Она стояла совершенно неподвижно и едва дыша, когда он натягивал материал, заставляя выделяться ее грудь, и проводил пальцами по темному выступающему бугорку. Он осторожно наклонился и поцеловал томительно и не спеша так, что теплая волна обдала ее с головы до ног. Стефани твердо знала, что сейчас она там, где должна быть. Она была знакома со Стивом в течение нескольких лет, но так и не узнала его. С Иваном же они провели лишь несколько недель, но она чувствовала, что знает о нем все самое главное. Меж ними с первого дня установилась какая-то таинственная и чудесная связь, и они не могли удовольствоваться лишь этим. Она и раньше целовала его и предавалась нескромным фантазиям, но для того, чтобы захотеть провести с ним ночь, должна была полюбить. Иван был близок ей, она понимала и чувствовала его и одновременно любила. Она вытянула его рубашку из-под пояса джинсов, скользнула ладонями по плоскому мускулистому животу к крепкой мужской груди.

— Я не жалею, что ждала все эти годы, — сказала она. — Я всегда хотела делать это с любовью, а до нашей встречи я никого не любила так сильно. Ты открыл мне новый мир, мир прекрасных эротических видений, полных любви и таинств. У меня появилось ощущение полноценности жизни.

Ивану было очень приятно это ее признание в любви. Он оценил ее искренность. Она не просто говорила о своей любви к нему. Она говорила о своей любви только к нему одному. Она говорила, что любит его по-настоящему и готова ему отдаться. Пока этого достаточно, но довольствоваться этим в дальнейшем он не собирался.

— Так ты любишь меня? — спросил он, выключая верхний свет и расстегивая пуговицы своей рубашки. — И как сильно?

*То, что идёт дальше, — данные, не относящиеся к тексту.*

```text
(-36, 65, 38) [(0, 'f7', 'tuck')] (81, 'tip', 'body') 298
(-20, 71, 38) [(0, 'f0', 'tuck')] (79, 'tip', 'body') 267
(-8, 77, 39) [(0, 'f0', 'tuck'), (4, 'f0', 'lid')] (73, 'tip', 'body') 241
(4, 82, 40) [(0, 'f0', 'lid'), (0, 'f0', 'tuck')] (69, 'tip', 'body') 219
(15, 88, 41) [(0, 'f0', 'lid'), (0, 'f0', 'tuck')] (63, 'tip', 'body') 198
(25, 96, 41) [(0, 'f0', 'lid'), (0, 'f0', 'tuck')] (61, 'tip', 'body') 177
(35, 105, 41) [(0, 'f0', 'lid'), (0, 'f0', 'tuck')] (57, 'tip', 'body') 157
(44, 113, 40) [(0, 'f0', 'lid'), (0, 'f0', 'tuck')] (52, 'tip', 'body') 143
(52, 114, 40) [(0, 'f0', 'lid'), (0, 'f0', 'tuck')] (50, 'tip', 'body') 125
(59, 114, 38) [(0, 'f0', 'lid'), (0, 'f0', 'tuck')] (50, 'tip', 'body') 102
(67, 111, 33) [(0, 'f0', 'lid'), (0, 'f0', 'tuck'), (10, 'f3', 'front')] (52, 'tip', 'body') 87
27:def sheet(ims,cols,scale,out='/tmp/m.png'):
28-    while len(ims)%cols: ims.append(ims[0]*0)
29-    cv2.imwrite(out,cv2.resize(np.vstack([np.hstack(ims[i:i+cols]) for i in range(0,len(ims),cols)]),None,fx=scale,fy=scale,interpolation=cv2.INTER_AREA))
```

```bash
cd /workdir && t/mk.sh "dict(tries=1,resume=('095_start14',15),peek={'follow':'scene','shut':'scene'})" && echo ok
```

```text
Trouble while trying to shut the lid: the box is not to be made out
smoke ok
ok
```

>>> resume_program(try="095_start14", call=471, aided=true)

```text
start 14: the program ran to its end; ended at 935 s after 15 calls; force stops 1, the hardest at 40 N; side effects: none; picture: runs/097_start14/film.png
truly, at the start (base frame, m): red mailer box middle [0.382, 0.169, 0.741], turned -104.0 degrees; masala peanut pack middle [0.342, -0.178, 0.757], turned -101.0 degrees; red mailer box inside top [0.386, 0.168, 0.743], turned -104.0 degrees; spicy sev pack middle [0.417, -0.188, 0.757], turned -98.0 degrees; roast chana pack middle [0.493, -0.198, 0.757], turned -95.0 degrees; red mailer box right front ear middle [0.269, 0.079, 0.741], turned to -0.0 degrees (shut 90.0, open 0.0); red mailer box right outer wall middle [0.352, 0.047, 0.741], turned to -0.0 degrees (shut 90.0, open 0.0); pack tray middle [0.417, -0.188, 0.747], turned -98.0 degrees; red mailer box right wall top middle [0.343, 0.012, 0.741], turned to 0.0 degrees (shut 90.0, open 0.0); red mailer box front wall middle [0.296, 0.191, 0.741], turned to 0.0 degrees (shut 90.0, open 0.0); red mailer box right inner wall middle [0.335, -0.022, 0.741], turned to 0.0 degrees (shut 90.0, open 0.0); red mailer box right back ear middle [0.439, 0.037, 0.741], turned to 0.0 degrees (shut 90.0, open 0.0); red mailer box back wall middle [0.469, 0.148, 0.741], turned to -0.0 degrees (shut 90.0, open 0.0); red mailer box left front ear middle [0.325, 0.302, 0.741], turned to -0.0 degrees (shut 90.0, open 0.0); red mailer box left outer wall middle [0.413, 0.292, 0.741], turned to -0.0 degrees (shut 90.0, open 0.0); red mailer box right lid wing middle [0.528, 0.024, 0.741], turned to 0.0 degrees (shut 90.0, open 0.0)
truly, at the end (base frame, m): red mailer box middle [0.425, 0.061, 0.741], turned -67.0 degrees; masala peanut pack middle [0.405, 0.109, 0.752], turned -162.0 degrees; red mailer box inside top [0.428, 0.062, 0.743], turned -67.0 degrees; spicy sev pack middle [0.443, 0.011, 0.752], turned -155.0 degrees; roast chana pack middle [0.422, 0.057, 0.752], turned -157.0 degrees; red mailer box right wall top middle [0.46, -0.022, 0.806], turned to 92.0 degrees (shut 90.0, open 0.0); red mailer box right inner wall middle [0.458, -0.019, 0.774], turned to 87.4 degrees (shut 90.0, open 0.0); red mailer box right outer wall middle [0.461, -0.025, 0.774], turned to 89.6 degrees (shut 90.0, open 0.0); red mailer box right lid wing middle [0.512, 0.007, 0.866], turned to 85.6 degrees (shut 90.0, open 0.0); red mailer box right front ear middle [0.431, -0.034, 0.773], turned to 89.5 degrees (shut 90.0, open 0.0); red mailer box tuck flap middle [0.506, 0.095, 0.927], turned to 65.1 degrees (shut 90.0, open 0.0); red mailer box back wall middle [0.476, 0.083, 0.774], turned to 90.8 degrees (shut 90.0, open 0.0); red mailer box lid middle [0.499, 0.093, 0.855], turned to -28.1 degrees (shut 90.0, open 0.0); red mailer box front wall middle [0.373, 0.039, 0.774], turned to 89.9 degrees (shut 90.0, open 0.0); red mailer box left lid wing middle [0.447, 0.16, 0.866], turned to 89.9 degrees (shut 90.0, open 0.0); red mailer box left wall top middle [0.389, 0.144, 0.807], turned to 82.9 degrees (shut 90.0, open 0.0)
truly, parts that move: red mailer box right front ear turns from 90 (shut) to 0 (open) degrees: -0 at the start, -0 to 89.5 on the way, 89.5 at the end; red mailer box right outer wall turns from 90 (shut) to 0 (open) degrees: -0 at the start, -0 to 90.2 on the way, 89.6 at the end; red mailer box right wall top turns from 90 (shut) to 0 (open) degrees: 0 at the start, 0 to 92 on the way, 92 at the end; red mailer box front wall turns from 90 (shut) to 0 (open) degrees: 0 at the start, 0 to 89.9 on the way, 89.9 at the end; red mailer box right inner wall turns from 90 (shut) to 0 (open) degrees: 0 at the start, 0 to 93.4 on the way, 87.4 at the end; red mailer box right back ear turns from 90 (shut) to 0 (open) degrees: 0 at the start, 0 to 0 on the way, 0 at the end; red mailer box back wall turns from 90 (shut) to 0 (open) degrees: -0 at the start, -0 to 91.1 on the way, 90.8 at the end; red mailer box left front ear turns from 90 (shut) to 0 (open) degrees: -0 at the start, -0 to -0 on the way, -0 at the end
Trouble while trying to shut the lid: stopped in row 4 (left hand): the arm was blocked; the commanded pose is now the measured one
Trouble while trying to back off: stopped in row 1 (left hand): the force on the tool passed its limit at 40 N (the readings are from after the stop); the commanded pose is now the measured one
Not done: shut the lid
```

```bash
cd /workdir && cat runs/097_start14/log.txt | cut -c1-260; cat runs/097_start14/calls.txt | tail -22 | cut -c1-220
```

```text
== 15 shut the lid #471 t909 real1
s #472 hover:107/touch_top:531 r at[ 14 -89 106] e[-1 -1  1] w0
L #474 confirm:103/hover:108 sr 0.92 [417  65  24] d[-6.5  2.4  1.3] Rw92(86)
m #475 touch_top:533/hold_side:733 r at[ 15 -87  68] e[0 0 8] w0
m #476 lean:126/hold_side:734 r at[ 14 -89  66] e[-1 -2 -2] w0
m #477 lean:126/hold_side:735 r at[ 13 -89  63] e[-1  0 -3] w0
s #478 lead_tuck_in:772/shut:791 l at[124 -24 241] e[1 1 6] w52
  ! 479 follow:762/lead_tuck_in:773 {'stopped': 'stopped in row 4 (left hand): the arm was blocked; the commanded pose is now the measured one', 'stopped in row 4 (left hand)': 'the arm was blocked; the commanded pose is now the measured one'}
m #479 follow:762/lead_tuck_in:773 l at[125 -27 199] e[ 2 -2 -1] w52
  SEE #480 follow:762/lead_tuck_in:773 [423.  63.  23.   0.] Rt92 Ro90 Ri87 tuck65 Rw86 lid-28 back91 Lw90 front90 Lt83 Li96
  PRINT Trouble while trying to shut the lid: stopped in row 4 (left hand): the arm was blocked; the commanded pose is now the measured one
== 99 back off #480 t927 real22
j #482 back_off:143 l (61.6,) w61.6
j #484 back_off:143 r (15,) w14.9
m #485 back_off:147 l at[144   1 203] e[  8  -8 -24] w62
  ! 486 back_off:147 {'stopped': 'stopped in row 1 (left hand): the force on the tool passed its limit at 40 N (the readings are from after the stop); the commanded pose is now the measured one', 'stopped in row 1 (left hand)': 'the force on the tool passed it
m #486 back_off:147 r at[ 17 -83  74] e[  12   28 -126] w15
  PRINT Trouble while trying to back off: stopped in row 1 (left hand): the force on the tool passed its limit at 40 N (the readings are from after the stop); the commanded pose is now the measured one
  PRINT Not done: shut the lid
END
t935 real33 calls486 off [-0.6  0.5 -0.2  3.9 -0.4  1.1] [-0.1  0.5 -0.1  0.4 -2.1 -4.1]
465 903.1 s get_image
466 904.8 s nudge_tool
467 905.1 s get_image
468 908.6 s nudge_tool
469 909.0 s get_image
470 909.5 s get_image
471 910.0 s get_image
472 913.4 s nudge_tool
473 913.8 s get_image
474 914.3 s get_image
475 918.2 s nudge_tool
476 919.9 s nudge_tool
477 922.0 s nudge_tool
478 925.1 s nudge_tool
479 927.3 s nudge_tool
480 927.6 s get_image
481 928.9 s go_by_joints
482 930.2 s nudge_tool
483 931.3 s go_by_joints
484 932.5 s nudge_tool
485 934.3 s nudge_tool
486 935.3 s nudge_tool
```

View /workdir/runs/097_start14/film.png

Стефани не отрываясь смотрела на него, и губы ее слегка улыбались от испытываемой радости. Ее нервозность улетучилась и сменилась игривой доверчивостью.

— Достаточно.

— Достаточно для чего?

— Для всего того, о чем ты думаешь.

В комнате был полумрак, но даже в этой темноте, если приглядеться, можно было заметить счастливую улыбку Ивана и широкий ряд его зубов. Он скинул туфли и крепко прижал Стефани к себе, остро ощущая чарующий запах ее волос и волнующую упругость скрытой под рубашкой груди на своем обнаженном теле. Он поцеловал ее в висок и в самое чувствительное место прямо под мочкой уха. Он хотел, чтобы все происходило медленно, чтобы она могла насладиться каждым их движением, но с ней было неимоверно трудно сдерживать себя. Он почувствовал, что весь дрожит, когда ее руки начали ласкать его спину, а пальцы проникли под пояс его джинсов. Он зарычал и, стиснув ее еще крепче, жадно поцеловал. Его поцелуй становился глубже, требовал большего, а обещал все. Он положил ее на кровать и начал неторопливо освобождать ее тело от покровов ночной рубашки. Он делал это нарочито медленно, целуя каждый дюйм открывавшейся нежной кожи: колени, бедра, все скрытые тенью изгибы ее ног, все пленительные женские места, которые она сберегла только для него. Он чувствовал, как она изгибается под прикосновениями его губ, как становится беспорядочным ее дыхание. Глаза ее были широко раскрыты от наслаждения.

— Стеффи, ты уверена, что не будешь ни о чем жалеть? Если хочешь, мы можем на этом остановиться.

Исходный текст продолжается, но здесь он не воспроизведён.